Brigitte Fleuti (55) steigt auf einen Stuhl, 18 Kinder tun es ihr gleich. Begeistert singen sie, was Goldmarie am Morgen so treibt: «Goldmarie macht ihr Bett.» «Goldmarie zieht sich an.» «Goldmarie putzt sich die Zähne.»

Bevor gespielt werden darf, geht Frau Fleuti mit den Kindern die Regeln durch: Zuhören. Aufstrecken. Nicht boxen. Und nach dem Spielen: Aufräumen. Die Kleinen wissen es bereits auswendig und verteilen sich an die Minitische.

Frau Fleuti schaut alles an, fragt, lobt

An einem Platz müssen sie mit der Spaghettizange Nüsse transportieren. Am anderen Knöpfe nach Farben sortieren. Am nächsten kritzeln ein Bub und ein Mädchen, bereits im zweiten Kindergartenjahr, fleissig die Namen ihrer Mitschüler auf eine Tafel.
Sie alle lernen, ohne dass es ­ihnen bewusst wäre. Und wenn sie eine Aufgabe erledigt haben, rufen sie: «Sie, Frau Fleuti. Sie, Frau Fleuti, lueged Sie!»

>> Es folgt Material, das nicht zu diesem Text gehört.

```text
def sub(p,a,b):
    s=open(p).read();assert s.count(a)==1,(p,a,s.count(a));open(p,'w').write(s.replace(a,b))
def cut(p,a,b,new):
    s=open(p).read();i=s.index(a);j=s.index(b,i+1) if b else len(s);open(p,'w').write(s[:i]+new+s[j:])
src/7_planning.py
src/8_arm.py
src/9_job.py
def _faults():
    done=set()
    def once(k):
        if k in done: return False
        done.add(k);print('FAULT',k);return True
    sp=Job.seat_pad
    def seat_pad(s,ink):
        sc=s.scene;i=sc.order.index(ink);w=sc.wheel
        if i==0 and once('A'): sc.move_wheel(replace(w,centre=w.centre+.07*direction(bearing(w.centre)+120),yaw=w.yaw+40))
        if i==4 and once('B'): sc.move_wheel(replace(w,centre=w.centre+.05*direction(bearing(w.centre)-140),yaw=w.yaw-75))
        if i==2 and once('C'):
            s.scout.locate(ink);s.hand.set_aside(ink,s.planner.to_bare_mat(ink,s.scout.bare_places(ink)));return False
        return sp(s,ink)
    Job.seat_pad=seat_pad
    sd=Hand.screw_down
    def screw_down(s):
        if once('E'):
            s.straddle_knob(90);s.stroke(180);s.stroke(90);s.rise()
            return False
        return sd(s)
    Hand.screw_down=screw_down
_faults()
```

Frau Fleuti schaut alles geduldig an, fragt nach, lobt. Sie liebt ihren Job, aber sie sagt auch: «Wir bekommen für unsere Arbeit nicht die Anerkennung, die wir verdienen.»

Als Präsidentin des Verbandes Kindergarten Zürich (VKZ) will sie dafür sorgen, dass sich das ändert. Ein wichtiger Punkt ist der Lohn. Die Kindergärtnerinnen im Kanton verdienen deutlich weniger als Primarlehrerinnen. Dennoch haben die Bundesrichter im vergangenen Herbst eine Beschwerde der Zürcher Kindergärtnerinnen wegen Lohndiskriminierung knapp abgewiesen, mit zwei zu drei Stimmen.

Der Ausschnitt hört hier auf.